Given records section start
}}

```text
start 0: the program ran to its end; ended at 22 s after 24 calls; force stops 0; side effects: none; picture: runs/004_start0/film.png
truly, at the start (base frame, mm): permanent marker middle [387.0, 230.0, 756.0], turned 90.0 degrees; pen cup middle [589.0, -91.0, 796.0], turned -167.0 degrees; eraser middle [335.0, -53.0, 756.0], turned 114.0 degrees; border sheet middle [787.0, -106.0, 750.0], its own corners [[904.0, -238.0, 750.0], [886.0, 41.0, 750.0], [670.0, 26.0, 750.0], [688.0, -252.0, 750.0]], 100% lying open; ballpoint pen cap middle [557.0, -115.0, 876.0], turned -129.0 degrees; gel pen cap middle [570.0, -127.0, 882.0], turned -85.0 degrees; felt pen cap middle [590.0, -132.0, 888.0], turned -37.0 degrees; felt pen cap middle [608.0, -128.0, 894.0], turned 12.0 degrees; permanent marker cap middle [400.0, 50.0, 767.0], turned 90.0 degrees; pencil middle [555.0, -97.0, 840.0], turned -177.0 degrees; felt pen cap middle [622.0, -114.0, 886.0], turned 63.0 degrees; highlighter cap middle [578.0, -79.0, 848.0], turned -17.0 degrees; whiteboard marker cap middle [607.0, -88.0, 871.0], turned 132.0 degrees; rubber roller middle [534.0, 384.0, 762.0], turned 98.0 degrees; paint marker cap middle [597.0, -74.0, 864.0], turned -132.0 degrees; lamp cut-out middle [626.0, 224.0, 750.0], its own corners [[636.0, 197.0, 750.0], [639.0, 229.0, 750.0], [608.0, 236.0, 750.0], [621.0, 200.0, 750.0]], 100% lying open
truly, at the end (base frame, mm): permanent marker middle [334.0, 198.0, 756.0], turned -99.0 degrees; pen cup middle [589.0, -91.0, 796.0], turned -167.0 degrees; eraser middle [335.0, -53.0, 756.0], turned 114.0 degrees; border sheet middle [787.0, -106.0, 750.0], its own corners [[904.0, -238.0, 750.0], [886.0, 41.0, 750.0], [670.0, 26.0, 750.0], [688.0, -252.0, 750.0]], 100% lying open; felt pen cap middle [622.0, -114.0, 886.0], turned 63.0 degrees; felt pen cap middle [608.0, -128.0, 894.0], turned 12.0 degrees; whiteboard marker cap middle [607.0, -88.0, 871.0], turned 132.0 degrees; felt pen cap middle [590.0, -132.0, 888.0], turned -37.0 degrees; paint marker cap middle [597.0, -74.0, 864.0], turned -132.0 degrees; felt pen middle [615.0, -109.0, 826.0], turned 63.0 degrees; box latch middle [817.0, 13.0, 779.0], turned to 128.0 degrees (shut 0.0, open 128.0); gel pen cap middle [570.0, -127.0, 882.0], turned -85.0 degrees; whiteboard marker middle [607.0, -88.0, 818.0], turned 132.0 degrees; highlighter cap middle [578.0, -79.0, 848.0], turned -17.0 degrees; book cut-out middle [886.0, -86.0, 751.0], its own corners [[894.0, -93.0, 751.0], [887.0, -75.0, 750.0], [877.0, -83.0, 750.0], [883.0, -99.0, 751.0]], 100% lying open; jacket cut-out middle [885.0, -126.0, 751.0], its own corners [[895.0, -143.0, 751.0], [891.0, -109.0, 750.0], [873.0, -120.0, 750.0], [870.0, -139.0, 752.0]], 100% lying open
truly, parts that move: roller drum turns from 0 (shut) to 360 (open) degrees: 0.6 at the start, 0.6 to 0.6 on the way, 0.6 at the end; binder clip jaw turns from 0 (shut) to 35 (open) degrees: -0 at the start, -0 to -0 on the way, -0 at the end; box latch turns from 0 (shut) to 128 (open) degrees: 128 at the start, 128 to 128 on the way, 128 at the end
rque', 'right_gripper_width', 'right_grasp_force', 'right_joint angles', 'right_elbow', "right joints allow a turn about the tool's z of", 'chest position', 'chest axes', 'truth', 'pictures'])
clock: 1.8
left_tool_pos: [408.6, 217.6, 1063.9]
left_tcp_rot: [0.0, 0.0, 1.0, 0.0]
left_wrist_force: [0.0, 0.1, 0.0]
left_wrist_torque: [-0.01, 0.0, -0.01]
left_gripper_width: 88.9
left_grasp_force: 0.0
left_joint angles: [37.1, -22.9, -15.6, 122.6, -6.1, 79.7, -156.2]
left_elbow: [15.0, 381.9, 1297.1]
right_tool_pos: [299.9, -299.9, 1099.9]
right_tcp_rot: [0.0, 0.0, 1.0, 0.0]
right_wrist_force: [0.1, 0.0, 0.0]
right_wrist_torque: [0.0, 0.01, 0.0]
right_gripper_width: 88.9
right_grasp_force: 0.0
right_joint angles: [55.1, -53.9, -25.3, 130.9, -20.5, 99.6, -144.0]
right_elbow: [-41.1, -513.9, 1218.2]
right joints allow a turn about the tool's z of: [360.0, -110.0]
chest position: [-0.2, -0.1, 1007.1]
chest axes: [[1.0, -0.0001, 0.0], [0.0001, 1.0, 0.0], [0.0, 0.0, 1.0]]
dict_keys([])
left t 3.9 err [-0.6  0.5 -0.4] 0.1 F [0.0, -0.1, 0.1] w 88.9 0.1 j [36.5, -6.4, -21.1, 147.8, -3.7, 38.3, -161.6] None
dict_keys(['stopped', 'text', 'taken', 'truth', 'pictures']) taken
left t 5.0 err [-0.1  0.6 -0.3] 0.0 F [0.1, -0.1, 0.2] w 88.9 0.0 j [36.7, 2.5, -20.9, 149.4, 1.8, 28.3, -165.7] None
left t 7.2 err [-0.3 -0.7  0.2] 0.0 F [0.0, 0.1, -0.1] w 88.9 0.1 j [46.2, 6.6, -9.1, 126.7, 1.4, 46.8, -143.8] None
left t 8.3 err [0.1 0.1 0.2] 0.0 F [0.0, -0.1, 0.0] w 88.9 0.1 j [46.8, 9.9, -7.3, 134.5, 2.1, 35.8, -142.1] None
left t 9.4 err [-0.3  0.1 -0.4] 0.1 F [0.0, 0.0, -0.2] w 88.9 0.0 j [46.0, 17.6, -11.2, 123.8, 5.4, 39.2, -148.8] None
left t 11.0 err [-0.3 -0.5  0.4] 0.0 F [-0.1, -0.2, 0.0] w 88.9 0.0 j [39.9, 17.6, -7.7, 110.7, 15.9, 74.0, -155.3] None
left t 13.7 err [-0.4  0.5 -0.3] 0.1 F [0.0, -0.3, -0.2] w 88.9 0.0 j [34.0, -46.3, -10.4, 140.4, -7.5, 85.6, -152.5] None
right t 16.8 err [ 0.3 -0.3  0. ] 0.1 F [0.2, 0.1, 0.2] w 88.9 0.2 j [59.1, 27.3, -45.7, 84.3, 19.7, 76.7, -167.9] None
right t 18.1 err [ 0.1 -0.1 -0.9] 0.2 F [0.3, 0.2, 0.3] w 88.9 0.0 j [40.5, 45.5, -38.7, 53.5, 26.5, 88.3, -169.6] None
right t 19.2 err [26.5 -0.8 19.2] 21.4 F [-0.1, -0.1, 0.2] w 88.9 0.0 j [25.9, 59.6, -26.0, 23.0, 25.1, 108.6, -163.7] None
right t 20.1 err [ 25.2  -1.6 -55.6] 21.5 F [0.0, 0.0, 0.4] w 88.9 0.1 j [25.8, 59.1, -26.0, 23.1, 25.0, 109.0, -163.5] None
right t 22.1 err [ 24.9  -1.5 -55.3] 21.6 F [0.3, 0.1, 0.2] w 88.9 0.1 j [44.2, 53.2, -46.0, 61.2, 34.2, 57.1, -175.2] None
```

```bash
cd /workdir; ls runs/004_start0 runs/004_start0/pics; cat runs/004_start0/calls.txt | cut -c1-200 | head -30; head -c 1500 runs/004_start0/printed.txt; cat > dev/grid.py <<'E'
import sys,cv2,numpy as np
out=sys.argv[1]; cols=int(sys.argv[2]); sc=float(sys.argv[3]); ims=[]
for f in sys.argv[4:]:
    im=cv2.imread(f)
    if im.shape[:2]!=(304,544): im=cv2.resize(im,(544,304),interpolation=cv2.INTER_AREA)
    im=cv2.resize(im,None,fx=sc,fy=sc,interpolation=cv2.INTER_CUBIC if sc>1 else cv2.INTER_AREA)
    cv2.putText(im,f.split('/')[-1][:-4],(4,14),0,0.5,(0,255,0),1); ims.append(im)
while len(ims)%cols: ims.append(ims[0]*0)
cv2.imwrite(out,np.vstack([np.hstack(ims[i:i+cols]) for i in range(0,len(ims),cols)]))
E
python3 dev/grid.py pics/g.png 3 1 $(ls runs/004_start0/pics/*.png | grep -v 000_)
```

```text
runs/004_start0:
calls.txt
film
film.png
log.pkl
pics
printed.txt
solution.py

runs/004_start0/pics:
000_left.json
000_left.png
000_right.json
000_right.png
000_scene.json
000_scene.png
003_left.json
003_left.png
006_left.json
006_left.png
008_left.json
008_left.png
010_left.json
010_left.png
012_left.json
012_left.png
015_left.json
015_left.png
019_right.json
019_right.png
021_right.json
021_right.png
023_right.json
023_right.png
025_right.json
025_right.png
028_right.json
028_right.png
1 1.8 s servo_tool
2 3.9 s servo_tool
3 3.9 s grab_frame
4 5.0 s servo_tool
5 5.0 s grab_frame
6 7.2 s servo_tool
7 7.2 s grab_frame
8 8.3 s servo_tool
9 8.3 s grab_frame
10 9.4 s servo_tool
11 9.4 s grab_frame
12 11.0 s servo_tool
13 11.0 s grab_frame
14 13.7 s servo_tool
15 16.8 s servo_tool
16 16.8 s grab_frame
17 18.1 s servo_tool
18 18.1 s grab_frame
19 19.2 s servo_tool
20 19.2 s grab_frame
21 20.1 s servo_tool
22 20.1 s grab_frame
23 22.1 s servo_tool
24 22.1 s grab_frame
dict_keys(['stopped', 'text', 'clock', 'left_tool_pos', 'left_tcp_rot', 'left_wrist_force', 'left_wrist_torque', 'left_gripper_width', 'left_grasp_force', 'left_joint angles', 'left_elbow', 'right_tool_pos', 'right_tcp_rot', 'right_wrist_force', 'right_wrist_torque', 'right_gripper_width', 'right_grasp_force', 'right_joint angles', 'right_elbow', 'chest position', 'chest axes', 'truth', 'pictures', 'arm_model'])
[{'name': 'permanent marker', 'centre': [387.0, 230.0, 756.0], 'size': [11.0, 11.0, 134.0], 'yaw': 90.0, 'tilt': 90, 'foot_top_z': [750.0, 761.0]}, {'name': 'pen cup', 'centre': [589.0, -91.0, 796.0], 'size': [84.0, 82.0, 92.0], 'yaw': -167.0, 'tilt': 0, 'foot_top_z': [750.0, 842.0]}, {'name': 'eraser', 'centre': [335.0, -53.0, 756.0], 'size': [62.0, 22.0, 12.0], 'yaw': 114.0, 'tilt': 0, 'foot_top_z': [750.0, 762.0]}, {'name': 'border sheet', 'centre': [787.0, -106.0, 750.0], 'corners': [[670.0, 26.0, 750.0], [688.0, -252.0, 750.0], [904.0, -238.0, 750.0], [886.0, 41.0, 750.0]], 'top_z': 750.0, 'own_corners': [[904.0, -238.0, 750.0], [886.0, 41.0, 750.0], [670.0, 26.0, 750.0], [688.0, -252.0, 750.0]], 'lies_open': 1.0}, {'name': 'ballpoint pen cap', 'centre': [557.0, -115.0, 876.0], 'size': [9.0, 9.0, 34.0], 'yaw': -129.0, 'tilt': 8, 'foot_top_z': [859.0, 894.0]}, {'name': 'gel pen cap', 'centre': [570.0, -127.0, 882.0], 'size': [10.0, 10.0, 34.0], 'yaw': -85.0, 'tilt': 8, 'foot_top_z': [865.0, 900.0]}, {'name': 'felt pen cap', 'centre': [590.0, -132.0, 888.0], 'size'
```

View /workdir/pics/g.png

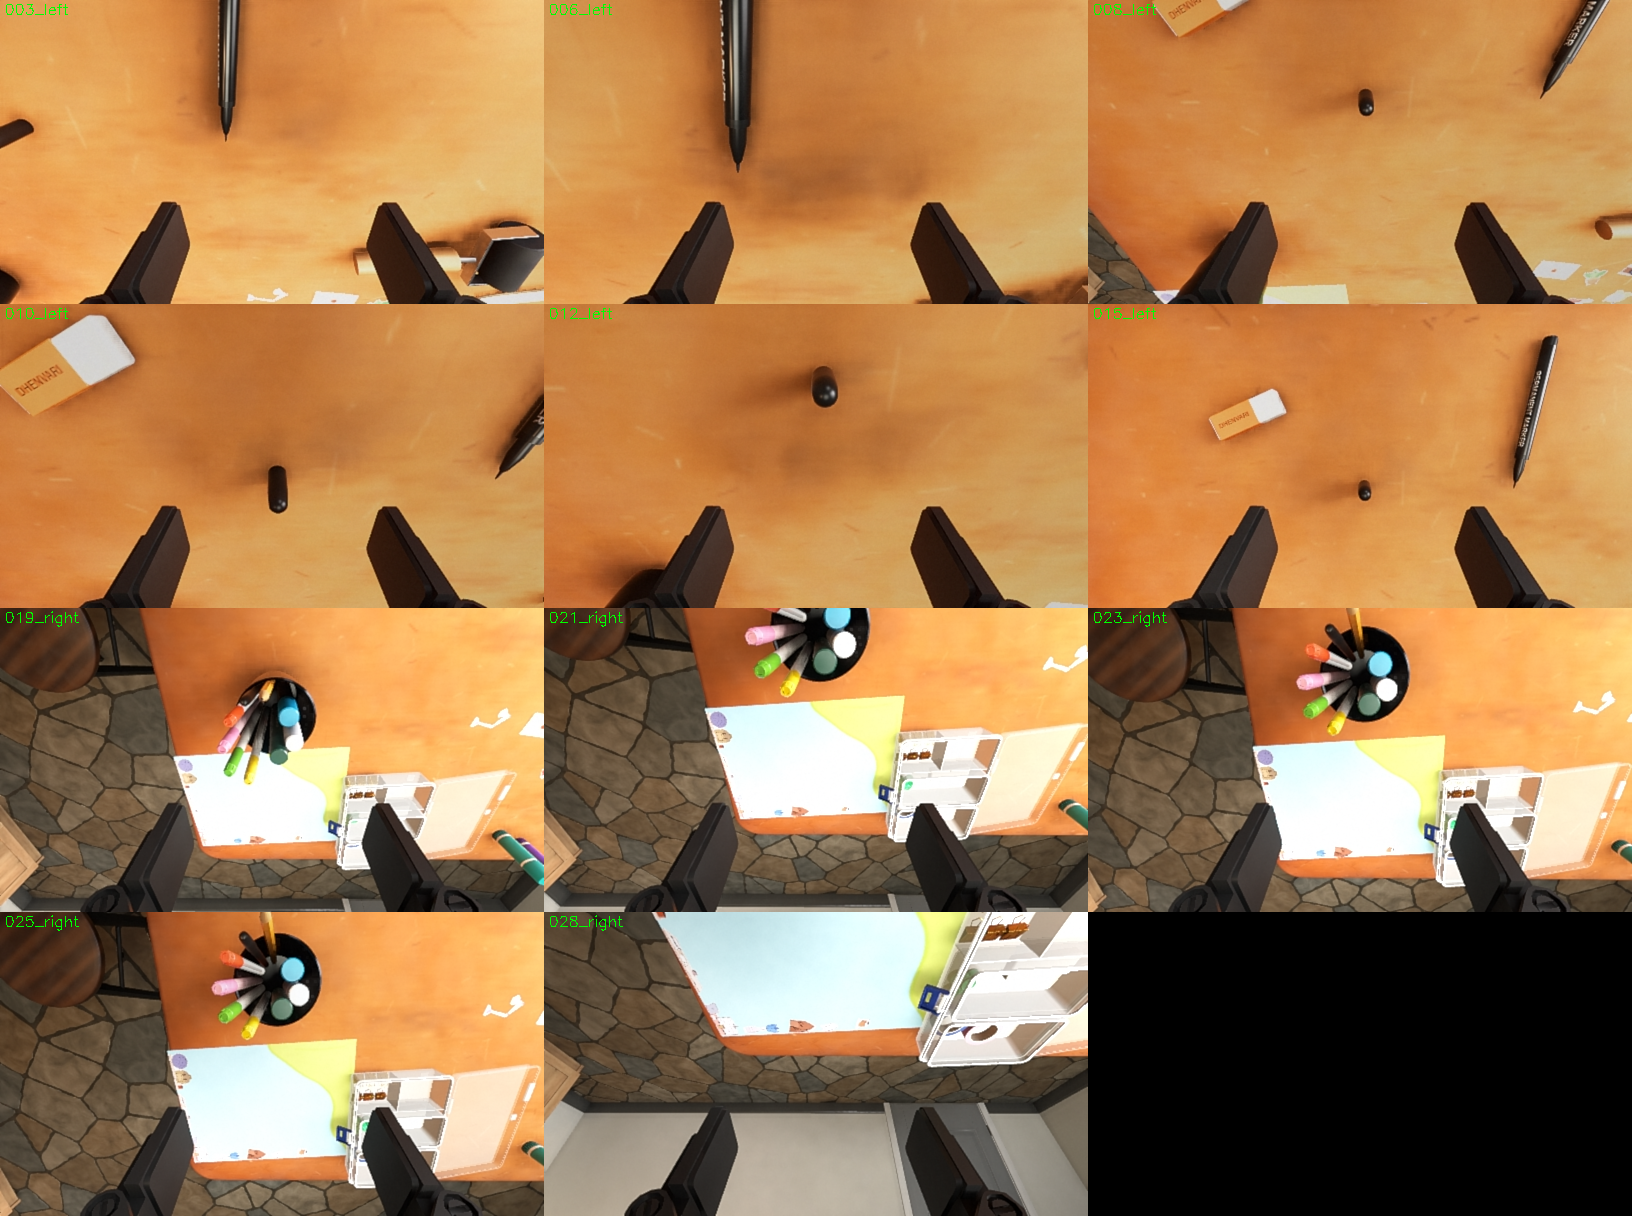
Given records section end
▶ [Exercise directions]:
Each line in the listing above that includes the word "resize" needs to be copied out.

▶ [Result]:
    if im.shape[:2]!=(304,544): im=cv2.resize(im,(544,304),interpolation=cv2.INTER_AREA)
    im=cv2.resize(im,None,fx=sc,fy=sc,interpolation=cv2.INTER_CUBIC if sc>1 else cv2.INTER_AREA)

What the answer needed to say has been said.